Gulraiz Fahad, Bellinghausen Carla, Dentener Mieke A, Reynaert Niki L, Gaajetaan Giel R, Beuken Erik V, Rohde Gernot G, Bruggeman Cathrien A, Stassen Frank R
Department of Medical Microbiology, Maastricht University Medical Centre, Maastricht, the Netherlands.
Department of Medical Microbiology, Maastricht University Medical Centre, Maastricht, the Netherlands; Department of Respiratory Medicine, Maastricht University Medical Centre, Maastricht, the Netherlands.
PLoS One. 2014 Apr 21;9(4):e95134. doi: 10.1371/journal.pone.0095134. eCollection 2014.
Impaired interferon (IFN) production has been observed in various obstructive respiratory diseases. This contributes to enhanced sensitivity towards viral infections triggering acute exacerbations. To compensate for this impaired host IFN response, there is need to explore new therapeutic strategies, like exogenous administration of IFNs as prophylactic treatment. In the present study, we examined the protective potential of IFN-λ1 and compared it with the previously established protecting effect of IFN-β. A549 cells and human primary bronchial epithelial cells were first treated with either IFN-β (500 IU/ml) or IFN-λ1 (500 ng/ml) for 18 h. For infection, two approaches were adopted: i) Continuous scenario: after pre-treatment, cells were infected immediately for 24 h with human rhinovirus 1B (HRV1B) in IFN-containing medium, or were cultured for another 72 h in IFN-containing medium, and then infected for 24 h with HRV1B, ii) Pre-treatment scenario: IFN-containing medium was replaced after 18 h and cells were infected for 4 h either immediately after pre-treatment or after additional culturing for 72 h in IFN-free medium. The protective effect was evaluated in terms of reduction in the number of viral copies/infectious progeny, and enhanced expression of IFN-stimulated genes (ISGs).
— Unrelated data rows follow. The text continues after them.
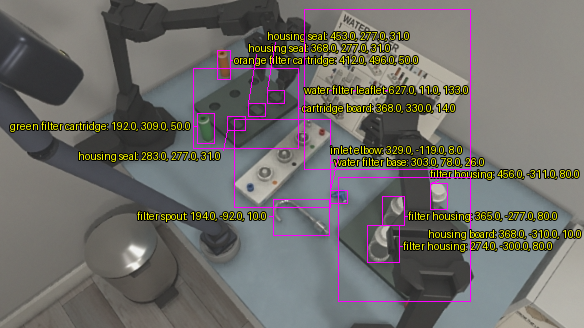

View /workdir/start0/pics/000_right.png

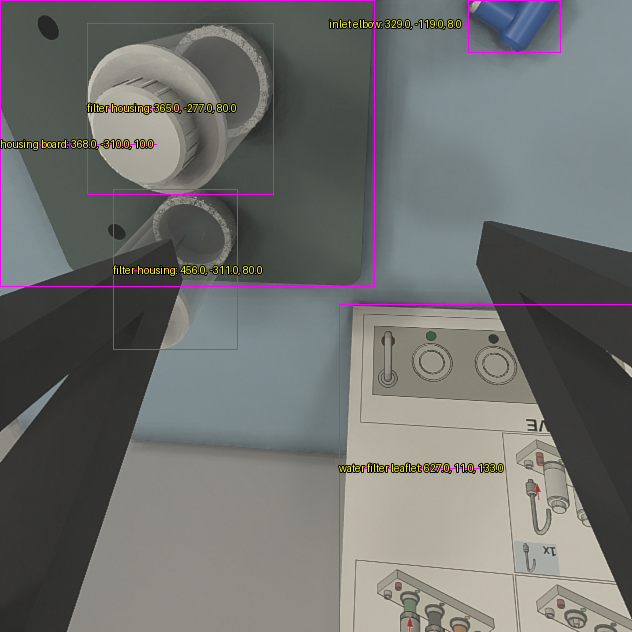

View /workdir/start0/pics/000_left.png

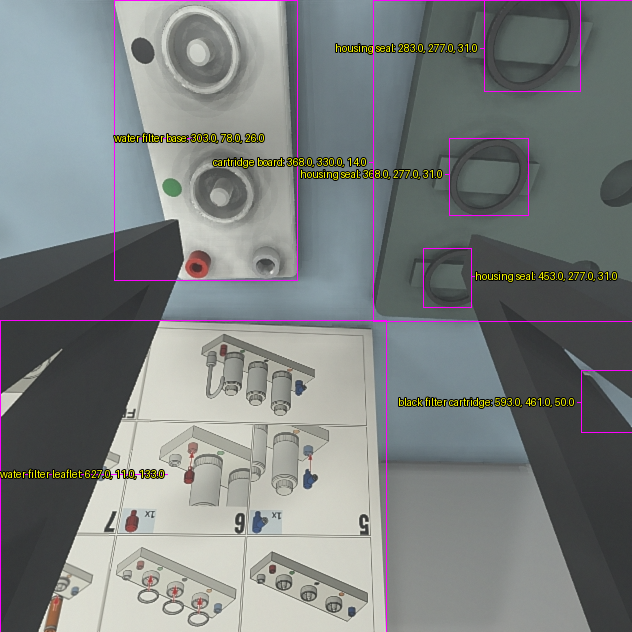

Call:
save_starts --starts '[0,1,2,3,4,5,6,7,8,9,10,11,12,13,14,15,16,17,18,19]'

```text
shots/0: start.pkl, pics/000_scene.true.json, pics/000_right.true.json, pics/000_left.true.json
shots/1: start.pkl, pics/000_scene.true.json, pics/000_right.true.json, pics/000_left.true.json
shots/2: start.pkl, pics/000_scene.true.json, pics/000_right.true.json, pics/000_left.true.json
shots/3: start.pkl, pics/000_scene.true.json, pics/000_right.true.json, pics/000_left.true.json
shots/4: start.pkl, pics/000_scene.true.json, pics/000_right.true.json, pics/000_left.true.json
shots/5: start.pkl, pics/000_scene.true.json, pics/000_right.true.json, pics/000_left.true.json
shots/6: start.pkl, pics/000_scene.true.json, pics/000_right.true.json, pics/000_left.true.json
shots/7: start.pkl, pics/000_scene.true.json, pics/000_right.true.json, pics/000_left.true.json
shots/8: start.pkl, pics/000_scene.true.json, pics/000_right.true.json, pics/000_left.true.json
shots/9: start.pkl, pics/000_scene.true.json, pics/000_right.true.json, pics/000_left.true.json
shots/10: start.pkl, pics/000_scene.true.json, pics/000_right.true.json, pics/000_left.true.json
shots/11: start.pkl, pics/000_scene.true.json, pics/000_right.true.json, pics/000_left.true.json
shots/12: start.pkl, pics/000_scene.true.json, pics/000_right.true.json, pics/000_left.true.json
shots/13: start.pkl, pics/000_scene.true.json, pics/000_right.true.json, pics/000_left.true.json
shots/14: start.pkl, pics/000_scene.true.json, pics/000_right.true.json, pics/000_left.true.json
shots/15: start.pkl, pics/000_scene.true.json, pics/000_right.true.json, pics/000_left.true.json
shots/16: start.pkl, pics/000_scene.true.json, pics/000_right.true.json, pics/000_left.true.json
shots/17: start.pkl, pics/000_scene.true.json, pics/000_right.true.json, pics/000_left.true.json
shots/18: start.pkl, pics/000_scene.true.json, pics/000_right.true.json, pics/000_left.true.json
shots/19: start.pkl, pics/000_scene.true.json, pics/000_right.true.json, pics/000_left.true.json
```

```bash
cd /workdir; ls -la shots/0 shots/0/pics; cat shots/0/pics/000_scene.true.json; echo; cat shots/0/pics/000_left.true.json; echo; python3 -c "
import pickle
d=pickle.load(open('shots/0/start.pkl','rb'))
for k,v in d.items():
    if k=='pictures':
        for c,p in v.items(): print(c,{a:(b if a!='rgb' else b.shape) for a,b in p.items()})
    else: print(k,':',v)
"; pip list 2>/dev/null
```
In both cell types and in both approaches, IFN-λ1 and IFN-β treatment resulted in pronounced and long-lasting antiviral effects exemplified by significantly reduced viral copy numbers and diminished infectious progeny. This was associated with strong up-regulation of multiple ISGs. However, in contrast to the IFN-β induced expression of ISGs, which decreased over time, expression of ISGs induced by IFN-λ1 was sustained or even increased over time. Here we demonstrate that the protective potential of IFN-λ1 is comparable to IFN-β. Yet, the long-lasting induction of ISGs by IFN-λ1 and most likely less incitement of side effects due to more localized expression of its receptors could make it an even more promising candidate for prophylactic treatment than IFN-β.
在各种阻塞性呼吸道疾病中均观察到干扰素(IFN)产生受损。这导致对引发急性加重的病毒感染的敏感性增强。为了弥补这种受损的宿主IFN反应,需要探索新的治疗策略,如作为预防性治疗进行外源性IFN给药。在本研究中,我们检测了IFN-λ1的保护潜力,并将其与先前确立的IFN-β的保护作用进行比较。首先用IFN-β(500 IU/ml)或IFN-λ1(500 ng/ml)处理A549细胞和人原代支气管上皮细胞18小时。对于感染,采用了两种方法:i)连续情况:预处理后,细胞立即在含IFN的培养基中用人鼻病毒1B(HRV1B)感染24小时,或在含IFN的培养基中再培养72小时,然后用HRV1B感染24小时,ii)预处理情况:18小时后更换含IFN的培养基,细胞在预处理后立即或在无IFN培养基中再培养72小时后感染4小时。根据病毒拷贝数/感染后代数量的减少以及IFN刺激基因(ISG)表达的增强来评估保护作用。在两种细胞类型和两种方法中,IFN-λ1和IFN-β处理均产生了显著且持久的抗病毒作用,表现为病毒拷贝数显著减少和感染后代减少。这与多种ISG的强烈上调相关。然而,与IFN-β诱导的ISG表达随时间下降不同,IFN-λ1诱导的ISG表达随时间持续甚至增加。我们在此证明,IFN-λ1的保护潜力与IFN-β相当。然而,IFN-λ1对ISG的持久诱导以及由于其受体更局限的表达而最有可能较少引发副作用,这可能使其成为比IFN-β更有前景的预防性治疗候选药物。